Frente al arrobamiento místico del nacionalismo y la épica de la izquierda revolucionaria, la democracia está impregnada de espíritu deportivo.

A pesar de ello, el "liberalismo exaltado" continuó idealizando al pueblo a lo largo del XIX. La interpretación entusiasta de su papel regenerador no hizo sino afianzarse cuando el aumento del proletariado en las ciudades y el nacimiento de las primeras organizaciones obreras confirmaron la existencia de unas clases bajas políticamente comprometidas. A la creciente internacionalización del capital, las izquierdas opusieron una solidaridad universal por parte de los trabajadores. El pueblo era para ellos la gran masa explotada por siglos que necesitaba hacerse con el poder para mejorar sus condiciones de vida. El sentimiento de clase traspasaba fronteras. La lucha se consideraba que agrupaba a los parias de la tierra contra los abusos de sus opresores. Las revoluciones rusa y china simbolizarían por décadas el logro de ese objetivo.

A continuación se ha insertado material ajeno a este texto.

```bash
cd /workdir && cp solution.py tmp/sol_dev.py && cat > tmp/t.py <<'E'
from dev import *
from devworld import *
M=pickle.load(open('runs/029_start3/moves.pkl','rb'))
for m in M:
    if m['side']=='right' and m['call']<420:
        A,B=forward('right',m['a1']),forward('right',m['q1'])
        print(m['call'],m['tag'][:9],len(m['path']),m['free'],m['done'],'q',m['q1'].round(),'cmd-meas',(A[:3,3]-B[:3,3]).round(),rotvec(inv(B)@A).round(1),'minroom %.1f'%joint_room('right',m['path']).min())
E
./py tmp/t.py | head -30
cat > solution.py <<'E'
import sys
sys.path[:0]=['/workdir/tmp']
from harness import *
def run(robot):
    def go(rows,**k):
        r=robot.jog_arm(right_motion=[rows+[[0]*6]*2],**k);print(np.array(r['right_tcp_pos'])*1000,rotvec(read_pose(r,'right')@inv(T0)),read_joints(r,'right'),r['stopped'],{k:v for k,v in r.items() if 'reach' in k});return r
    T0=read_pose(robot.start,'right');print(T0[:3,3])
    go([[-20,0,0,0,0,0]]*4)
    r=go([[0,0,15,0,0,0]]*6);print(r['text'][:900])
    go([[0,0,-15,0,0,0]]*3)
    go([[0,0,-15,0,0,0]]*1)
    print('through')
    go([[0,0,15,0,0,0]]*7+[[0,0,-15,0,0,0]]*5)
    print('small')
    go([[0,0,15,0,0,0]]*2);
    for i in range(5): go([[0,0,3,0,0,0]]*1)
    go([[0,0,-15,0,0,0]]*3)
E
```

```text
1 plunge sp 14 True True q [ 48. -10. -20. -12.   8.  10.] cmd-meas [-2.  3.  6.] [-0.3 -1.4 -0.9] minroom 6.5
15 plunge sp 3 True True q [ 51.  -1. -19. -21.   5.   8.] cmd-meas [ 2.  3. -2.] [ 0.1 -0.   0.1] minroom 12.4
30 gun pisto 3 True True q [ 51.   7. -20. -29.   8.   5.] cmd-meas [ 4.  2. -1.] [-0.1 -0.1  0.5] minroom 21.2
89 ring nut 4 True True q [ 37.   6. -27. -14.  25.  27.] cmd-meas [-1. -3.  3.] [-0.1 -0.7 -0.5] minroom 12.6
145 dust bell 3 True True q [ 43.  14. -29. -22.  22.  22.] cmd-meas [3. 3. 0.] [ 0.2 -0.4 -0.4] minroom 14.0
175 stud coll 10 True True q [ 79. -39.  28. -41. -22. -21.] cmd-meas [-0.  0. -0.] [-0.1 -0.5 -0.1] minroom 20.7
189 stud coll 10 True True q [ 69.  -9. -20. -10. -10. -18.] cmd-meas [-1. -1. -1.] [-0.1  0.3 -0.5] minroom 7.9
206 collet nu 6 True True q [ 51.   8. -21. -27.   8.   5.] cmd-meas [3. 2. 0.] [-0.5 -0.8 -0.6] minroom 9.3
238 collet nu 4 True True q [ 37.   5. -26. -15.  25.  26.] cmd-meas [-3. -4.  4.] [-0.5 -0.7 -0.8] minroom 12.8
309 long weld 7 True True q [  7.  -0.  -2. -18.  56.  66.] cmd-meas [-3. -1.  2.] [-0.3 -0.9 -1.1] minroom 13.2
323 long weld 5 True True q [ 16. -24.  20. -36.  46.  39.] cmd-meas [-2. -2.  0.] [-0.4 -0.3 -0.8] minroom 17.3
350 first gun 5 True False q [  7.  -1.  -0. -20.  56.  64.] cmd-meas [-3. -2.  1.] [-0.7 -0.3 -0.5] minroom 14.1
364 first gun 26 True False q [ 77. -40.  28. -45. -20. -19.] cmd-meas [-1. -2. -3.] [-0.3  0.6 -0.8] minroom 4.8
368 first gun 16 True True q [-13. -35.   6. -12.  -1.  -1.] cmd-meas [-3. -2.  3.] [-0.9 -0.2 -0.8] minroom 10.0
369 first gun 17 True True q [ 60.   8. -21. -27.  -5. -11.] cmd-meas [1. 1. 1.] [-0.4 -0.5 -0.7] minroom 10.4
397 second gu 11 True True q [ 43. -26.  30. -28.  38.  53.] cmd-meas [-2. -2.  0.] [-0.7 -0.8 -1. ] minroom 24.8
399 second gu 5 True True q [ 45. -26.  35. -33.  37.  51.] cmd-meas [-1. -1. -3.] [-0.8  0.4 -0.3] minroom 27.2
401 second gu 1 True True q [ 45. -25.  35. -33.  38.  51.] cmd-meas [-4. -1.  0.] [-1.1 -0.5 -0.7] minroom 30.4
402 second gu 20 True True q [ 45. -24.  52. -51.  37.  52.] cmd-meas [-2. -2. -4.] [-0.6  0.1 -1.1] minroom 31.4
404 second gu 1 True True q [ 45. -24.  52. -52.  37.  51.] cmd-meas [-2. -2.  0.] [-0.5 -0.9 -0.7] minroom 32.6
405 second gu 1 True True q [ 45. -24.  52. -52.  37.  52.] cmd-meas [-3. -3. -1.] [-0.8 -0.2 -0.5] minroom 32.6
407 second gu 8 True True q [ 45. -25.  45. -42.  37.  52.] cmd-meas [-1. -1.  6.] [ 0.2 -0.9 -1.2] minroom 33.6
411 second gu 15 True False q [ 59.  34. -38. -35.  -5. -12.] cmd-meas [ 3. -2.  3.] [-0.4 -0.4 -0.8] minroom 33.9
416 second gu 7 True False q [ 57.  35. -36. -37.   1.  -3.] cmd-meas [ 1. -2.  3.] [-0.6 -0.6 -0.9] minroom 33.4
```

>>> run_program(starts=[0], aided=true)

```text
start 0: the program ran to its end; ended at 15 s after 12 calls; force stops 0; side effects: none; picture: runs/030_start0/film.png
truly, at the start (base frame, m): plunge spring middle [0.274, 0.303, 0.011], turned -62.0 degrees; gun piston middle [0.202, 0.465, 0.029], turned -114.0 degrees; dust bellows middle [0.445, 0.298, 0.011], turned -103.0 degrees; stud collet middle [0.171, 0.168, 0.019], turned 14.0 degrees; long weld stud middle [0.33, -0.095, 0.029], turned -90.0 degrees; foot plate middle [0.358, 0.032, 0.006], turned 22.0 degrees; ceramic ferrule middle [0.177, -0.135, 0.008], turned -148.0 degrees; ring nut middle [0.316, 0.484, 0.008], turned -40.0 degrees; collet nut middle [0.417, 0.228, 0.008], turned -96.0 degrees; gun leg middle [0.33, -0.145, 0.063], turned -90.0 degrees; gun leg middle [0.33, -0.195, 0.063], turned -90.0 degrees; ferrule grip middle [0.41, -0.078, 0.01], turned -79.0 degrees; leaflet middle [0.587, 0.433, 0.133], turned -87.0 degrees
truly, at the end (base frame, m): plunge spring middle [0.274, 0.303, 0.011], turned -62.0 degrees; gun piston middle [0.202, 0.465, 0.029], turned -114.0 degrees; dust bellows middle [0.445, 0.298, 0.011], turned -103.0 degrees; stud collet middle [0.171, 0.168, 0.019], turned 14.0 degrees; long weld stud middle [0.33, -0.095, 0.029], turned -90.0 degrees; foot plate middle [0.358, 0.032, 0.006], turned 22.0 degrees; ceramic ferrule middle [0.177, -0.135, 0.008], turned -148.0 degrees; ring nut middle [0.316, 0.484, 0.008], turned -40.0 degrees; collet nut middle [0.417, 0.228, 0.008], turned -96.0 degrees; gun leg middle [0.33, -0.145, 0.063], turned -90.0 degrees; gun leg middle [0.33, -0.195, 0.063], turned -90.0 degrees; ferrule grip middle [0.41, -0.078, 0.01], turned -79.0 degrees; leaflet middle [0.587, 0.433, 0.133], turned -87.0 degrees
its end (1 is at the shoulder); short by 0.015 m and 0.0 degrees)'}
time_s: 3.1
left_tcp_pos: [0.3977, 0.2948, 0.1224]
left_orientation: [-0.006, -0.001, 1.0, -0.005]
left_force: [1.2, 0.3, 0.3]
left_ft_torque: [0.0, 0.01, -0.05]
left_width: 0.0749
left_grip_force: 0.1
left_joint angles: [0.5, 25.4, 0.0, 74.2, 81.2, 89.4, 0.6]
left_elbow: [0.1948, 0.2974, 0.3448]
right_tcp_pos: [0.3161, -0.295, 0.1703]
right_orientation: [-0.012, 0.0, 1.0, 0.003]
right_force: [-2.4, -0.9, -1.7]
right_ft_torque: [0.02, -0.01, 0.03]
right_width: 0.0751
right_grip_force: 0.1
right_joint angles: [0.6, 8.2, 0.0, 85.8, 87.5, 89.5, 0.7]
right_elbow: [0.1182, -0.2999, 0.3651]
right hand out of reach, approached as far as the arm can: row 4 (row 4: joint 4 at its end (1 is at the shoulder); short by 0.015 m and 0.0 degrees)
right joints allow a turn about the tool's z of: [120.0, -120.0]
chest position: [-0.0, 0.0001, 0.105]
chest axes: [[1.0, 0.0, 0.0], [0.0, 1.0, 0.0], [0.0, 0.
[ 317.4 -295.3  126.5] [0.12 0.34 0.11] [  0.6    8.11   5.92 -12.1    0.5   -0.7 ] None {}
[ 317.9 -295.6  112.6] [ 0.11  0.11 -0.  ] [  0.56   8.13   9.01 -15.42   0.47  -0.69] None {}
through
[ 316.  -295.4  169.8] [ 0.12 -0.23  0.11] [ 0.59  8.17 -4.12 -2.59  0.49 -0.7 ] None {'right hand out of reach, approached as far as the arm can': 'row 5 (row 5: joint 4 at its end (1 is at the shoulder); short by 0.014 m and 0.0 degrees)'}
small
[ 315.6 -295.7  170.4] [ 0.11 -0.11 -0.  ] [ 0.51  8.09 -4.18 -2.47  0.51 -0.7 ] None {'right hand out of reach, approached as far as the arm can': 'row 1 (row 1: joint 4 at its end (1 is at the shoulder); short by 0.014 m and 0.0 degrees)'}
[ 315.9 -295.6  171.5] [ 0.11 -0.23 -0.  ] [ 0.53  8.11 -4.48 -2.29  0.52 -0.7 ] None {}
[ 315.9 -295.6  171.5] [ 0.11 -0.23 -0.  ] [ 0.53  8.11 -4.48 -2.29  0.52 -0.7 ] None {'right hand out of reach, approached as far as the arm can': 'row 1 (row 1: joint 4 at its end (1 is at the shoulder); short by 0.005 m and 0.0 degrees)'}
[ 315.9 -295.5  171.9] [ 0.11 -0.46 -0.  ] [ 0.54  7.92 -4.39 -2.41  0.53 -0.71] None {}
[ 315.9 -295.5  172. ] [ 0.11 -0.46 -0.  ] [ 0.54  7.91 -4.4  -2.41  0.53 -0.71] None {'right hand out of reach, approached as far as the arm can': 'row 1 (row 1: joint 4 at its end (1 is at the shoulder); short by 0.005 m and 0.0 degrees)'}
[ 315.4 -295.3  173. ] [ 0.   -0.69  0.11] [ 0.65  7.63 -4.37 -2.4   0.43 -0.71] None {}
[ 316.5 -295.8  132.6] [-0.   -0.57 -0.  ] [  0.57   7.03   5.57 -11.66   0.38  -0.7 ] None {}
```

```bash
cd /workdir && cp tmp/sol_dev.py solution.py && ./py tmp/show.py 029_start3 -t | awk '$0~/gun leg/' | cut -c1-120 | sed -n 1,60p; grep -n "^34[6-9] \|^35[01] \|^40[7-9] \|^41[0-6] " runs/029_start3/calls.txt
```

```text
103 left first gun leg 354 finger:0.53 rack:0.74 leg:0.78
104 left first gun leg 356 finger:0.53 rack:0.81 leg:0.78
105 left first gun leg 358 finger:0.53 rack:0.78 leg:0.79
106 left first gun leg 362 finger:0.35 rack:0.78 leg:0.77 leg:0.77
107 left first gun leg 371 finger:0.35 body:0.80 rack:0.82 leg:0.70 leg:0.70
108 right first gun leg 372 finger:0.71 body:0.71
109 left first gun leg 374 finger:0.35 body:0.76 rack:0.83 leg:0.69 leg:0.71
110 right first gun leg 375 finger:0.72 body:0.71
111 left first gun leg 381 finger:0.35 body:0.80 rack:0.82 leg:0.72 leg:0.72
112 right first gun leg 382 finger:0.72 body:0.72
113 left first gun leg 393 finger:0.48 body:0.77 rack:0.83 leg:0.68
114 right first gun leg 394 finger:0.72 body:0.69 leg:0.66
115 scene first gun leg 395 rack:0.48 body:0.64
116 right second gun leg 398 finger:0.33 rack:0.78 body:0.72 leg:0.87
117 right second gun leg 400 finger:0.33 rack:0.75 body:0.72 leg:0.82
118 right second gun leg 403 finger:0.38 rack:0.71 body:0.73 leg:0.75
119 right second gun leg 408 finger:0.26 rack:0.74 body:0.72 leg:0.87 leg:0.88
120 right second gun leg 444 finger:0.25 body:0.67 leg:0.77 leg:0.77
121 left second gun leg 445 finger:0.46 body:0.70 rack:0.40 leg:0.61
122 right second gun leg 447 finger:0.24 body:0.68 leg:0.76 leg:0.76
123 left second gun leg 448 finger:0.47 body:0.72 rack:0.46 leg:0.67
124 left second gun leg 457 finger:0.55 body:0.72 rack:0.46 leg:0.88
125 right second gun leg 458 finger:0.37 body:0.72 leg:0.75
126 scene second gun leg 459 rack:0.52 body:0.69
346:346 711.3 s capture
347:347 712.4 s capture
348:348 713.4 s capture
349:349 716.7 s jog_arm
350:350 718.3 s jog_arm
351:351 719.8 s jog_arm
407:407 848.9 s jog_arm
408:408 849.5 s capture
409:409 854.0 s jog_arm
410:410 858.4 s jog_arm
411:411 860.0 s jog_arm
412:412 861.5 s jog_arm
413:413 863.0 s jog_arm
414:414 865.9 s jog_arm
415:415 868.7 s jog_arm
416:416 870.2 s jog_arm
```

Pero si el pueblo comienza a idealizarse a finales del XVIII por parte de los liberales, se produce asimismo por esas fechas otra interpretación del término de carácter muy diferente. Frente a la propuesta ilustrada de que el progreso ayudaría a construir un mundo mejor, ciertos autores afirman que el proceso es esencialmente nocivo, porque, entre otras razones, impone una uniformidad que amenaza con destruir la diversidad cultural del planeta. Para los románticos, cada comunidad posee una idiosincrasia que tiene el deber de conservar. La idealización del pueblo se fundamenta aquí en cuestiones identitarias, no de clase. El nacionalismo que así se activa jugará un papel esencial en la historia europea de los dos siglos siguientes, siendo el movimiento nazi su manifestación más extrema. El apoyo que logró por parte de millones de trabajadores, como prueba Fritzsche en su libro De alemanes a nazis, se justifica porque supo incorporar en su programa reivindicaciones propias de las izquierdas. El mismo nombre del Partido Nacionalsocialista Obrero Alemán así lo confirma. La diferencia es que los nazis efectúan esos cambios con un fuerte sentido nacionalista. Les interesa mejorar las condiciones de vida de sus trabajadores, en cuanto que constituyen un componente esencial de la nación. Un obrero alemán tiene para ellos mucho más en común con un burgués alemán que con un obrero francés. Todos, empresarios y trabajadores, ricos y pobres, forman parte de un pueblo que ha modelado sus peculiaridades a lo largo de la historia y que está destinado a realizar grandes empresas.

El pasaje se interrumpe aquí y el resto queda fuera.